Which of the following statements about effective nuclear charge for the outermost valence electron of an atom is incorrect? (i) The effective nuclear charge can be thought of as the true nuclear charge minus a screening constant due to the other electrons in the atom. (ii) Effective nuclear charge increases going left to right across a row of the periodic table. (iii) Valence electrons screen the nuclear charge more effectively than do core electrons. (iv) The effective nuclear charge shows a sudden decrease when we go from the end of one row to the beginning of the next row of the periodic table. (v) The change in effective nuclear charge going down a column of the periodic table is generally less than that going across a row of the periodic table.

Zinc in its 2+ oxidation state is an essential metal ion for life. \(\mathrm{Zn}^{2+}\) is found bound to many proteins that are involved in biological processes, but unfortunately \(\mathrm{Zn}^{2+}\) is hard to detect by common chemical methods. Therefore, scientists who are interested in studying \(\mathrm{Zn}^{2+}\)-containing proteins frequently substitute \(\mathrm{Cd}^{2+}\) for \(\mathrm{Zn}^{2+}\), since \(\mathrm{Cd}^{2+}\) is easier to detect. (a) On the basis of the properties of the elements and ions discussed in this chapter and their positions in the periodic table, describe the pros and cons of using \(\mathrm{Cd}^{2+}\) as a \(\mathrm{Zn}^{2+}\) substitute. (b) Proteins that speed up (catalyze) chemical reactions are called enzymes. Many enzymes are required for proper metabolic reactions in the body. One problem with using \(\mathrm{Cd}^{2+}\) to replace \(\mathrm{Zn}^{2+}\) in enzymes is that \(\mathrm{Cd}^{2+}\) substitution can decrease or even eliminate enzymatic activity. Can you suggest a different metal ion that might replace \(\mathrm{Zn}^{2+}\) in enzymes instead of \(\mathrm{Cd}^{2+}\) ? Justify your answer.

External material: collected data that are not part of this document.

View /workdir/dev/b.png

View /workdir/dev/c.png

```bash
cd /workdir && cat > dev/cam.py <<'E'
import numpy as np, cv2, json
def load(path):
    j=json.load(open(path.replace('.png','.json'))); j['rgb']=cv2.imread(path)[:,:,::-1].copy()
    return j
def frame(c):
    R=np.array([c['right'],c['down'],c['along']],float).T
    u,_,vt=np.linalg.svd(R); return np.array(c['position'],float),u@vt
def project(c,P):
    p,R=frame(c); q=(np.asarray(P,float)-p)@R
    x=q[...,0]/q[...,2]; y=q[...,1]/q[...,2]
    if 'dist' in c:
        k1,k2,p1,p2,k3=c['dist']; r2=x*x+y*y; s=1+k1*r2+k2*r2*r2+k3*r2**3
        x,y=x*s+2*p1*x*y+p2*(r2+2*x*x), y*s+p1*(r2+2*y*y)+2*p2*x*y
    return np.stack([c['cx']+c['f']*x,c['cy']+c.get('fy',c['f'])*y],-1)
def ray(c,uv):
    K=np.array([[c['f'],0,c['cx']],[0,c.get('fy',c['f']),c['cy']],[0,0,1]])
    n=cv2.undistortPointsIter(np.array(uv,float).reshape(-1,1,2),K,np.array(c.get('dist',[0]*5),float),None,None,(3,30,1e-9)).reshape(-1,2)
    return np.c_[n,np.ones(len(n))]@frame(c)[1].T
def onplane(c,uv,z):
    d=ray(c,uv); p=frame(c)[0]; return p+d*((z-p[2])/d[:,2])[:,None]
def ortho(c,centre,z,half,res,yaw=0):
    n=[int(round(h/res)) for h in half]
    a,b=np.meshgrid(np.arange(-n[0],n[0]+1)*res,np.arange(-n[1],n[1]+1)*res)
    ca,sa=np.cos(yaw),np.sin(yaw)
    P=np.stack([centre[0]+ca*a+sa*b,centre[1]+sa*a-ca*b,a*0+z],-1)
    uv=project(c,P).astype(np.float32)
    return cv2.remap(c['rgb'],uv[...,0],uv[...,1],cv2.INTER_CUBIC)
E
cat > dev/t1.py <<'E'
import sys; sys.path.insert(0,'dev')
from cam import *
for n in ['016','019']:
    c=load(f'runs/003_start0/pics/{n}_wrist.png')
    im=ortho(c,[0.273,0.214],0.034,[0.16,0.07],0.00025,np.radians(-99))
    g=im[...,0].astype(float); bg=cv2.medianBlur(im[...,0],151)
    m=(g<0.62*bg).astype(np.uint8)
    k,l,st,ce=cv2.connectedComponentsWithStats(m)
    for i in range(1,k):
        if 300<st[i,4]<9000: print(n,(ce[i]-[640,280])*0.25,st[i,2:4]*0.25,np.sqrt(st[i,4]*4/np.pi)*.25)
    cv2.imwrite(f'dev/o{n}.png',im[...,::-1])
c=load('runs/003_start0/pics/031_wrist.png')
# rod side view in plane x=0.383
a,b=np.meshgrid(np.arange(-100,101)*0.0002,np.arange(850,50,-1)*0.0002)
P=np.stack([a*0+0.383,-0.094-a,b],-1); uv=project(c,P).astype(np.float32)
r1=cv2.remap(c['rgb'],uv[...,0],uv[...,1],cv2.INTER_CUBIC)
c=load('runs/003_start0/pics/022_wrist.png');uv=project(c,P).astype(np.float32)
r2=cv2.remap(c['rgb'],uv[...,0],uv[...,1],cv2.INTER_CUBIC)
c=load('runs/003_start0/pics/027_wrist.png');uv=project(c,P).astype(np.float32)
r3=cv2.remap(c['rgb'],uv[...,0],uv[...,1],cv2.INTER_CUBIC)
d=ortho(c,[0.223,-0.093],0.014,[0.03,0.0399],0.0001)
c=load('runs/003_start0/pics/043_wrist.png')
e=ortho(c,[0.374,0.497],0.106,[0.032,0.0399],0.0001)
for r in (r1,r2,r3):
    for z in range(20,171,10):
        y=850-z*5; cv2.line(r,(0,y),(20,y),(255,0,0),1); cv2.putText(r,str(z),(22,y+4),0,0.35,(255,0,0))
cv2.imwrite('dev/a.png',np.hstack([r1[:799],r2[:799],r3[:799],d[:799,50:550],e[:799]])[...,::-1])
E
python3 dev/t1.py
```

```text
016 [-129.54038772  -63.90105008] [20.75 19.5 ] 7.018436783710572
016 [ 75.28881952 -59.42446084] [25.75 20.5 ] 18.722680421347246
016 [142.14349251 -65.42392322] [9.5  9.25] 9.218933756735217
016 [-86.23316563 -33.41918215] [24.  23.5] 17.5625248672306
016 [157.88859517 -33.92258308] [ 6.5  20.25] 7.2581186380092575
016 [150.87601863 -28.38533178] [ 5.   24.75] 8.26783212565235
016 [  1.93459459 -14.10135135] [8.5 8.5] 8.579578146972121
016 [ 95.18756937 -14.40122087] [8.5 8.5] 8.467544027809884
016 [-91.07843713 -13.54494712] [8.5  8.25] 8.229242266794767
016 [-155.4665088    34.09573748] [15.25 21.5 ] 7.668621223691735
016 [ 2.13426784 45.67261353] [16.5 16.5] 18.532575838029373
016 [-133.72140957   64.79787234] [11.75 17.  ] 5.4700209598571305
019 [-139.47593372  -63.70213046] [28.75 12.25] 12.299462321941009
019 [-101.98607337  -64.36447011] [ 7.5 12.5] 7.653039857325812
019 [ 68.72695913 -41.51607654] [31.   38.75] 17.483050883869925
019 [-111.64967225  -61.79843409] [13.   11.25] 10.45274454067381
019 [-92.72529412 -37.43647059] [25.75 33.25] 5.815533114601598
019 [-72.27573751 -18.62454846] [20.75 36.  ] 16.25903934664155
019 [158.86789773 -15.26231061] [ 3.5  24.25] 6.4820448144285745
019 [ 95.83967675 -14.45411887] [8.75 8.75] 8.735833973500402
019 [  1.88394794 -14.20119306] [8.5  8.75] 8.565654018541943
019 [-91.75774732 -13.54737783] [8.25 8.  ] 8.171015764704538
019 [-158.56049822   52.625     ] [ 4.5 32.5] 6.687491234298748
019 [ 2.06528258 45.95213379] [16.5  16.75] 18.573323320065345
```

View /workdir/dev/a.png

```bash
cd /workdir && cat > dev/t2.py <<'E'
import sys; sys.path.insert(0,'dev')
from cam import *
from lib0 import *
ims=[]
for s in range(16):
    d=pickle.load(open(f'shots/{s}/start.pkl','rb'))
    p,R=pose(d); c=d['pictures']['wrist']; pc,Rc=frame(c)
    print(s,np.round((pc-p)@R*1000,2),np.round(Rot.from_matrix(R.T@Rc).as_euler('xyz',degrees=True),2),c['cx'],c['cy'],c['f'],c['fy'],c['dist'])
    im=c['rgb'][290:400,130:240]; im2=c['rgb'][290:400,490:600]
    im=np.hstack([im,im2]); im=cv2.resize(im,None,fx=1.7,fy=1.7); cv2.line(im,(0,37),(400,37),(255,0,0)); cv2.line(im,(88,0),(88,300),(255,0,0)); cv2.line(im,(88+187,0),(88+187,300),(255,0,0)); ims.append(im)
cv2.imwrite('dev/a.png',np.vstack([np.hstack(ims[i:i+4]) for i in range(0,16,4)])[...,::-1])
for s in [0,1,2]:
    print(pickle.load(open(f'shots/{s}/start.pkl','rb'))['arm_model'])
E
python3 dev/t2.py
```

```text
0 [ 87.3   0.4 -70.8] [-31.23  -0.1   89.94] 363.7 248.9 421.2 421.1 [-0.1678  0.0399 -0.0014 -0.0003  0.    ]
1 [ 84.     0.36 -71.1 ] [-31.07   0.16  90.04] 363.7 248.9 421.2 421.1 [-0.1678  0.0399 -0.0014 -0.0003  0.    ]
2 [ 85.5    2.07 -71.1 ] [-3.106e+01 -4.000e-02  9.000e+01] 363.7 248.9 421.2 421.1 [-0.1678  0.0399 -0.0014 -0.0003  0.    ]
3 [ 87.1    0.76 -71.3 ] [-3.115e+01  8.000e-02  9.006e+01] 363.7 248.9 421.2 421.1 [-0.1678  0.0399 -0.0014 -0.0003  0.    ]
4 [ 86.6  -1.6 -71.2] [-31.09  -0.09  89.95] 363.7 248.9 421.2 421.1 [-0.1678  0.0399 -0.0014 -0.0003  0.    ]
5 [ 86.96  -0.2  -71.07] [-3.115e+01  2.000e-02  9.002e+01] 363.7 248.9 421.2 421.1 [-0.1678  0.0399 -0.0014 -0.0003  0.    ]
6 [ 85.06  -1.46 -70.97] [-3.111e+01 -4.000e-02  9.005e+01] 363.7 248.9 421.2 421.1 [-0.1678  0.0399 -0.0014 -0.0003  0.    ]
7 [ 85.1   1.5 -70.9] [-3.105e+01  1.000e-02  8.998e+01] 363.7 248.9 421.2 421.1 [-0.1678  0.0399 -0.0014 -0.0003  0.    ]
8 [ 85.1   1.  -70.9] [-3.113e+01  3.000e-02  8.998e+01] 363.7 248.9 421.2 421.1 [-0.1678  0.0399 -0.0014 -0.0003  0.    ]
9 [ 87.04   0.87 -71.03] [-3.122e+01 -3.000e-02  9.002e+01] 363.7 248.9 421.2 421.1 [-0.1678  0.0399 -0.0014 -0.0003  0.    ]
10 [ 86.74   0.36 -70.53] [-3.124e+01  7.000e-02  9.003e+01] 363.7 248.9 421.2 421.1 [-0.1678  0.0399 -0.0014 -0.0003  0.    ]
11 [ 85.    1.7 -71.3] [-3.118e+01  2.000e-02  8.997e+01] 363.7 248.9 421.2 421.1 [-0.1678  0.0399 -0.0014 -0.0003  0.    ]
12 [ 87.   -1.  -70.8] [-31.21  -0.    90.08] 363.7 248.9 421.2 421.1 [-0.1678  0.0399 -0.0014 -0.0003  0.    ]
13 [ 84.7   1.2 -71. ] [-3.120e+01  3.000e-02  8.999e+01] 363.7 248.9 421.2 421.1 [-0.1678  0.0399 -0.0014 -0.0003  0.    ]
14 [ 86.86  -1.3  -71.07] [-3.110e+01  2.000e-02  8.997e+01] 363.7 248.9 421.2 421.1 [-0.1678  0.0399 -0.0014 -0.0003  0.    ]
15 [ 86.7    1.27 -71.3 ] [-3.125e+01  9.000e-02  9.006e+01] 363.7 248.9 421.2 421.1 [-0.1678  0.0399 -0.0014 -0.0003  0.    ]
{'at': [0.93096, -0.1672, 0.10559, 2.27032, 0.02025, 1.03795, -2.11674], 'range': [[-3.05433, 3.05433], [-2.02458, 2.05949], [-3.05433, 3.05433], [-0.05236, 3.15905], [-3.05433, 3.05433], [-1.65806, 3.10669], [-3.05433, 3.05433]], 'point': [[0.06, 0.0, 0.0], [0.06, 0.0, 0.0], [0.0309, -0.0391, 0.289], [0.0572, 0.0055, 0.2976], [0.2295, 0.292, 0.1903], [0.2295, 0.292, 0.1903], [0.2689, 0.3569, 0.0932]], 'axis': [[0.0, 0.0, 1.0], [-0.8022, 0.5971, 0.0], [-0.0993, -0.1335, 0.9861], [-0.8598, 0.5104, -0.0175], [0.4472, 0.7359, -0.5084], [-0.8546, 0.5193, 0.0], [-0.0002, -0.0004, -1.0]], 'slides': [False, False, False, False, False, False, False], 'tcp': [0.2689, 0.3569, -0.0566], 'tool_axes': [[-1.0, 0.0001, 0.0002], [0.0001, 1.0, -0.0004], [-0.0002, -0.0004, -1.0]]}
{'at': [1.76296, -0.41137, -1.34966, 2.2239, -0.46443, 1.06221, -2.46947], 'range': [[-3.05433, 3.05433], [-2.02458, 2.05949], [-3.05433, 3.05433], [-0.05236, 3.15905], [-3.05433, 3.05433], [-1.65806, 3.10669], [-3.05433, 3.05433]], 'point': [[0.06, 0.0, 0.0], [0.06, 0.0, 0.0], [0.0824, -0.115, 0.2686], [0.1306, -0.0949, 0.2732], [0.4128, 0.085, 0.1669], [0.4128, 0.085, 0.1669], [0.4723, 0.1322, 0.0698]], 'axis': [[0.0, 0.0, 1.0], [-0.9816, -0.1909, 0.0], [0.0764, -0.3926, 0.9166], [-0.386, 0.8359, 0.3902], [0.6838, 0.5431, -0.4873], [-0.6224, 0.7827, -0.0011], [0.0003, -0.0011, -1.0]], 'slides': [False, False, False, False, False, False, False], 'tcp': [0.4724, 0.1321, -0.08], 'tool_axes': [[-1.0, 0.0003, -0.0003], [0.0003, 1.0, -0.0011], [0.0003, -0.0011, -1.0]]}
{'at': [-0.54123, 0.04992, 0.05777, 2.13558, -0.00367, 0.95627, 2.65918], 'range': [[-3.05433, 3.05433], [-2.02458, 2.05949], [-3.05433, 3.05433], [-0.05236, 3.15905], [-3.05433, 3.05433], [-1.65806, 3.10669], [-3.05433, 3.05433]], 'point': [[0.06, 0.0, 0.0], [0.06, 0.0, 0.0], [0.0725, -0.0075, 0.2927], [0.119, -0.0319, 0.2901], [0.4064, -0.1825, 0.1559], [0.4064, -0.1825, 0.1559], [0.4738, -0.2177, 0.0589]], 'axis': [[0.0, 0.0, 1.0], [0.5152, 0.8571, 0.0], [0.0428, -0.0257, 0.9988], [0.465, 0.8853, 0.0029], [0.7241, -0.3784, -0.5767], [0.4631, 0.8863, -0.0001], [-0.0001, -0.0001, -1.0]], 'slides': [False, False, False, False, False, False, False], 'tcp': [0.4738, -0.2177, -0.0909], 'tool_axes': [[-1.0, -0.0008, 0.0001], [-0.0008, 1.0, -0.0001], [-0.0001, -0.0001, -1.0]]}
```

(a) The measured \(\mathrm{Bi}-\mathrm{Br}\) bond length in bismuth tribromide, \(\mathrm{BiBr}_{3}\), is \(2.63 \AA\). Based on this value and the data in Figure 7.8, predict the atomic radius of Bi. (b) Bismuth tribromide is soluble in acidic solution. It is formed by treating solid bismuth(III) oxide with aqueous hydrobromic acid. Write a balanced chemical equation for this reaction. (c) While bismuth(III) oxide is soluble in acidic solutions, it is insoluble in basic solutions such as \(\mathrm{NaOH}(a q)\). Based on these properties, is bismuth characterized as a metallic, metalloid, or nonmetallic element? (d) Treating bismuth with fluorine gas forms \(\mathrm{BiF}_{5}\). Use the electron configuration of \(\mathrm{Bi}\) to explain the formation of a compound with this formulation. (e) While it is possible to form \(\mathrm{BiF}_{5}\) in the manner just described, pentahalides of bismuth are not known for the other halogens. Explain why the pentahalide might form with fluorine but not with the other halogens. How does the behavior of bismuth relate to the fact that xenon reacts with fluorine to form compounds but not with the other halogens?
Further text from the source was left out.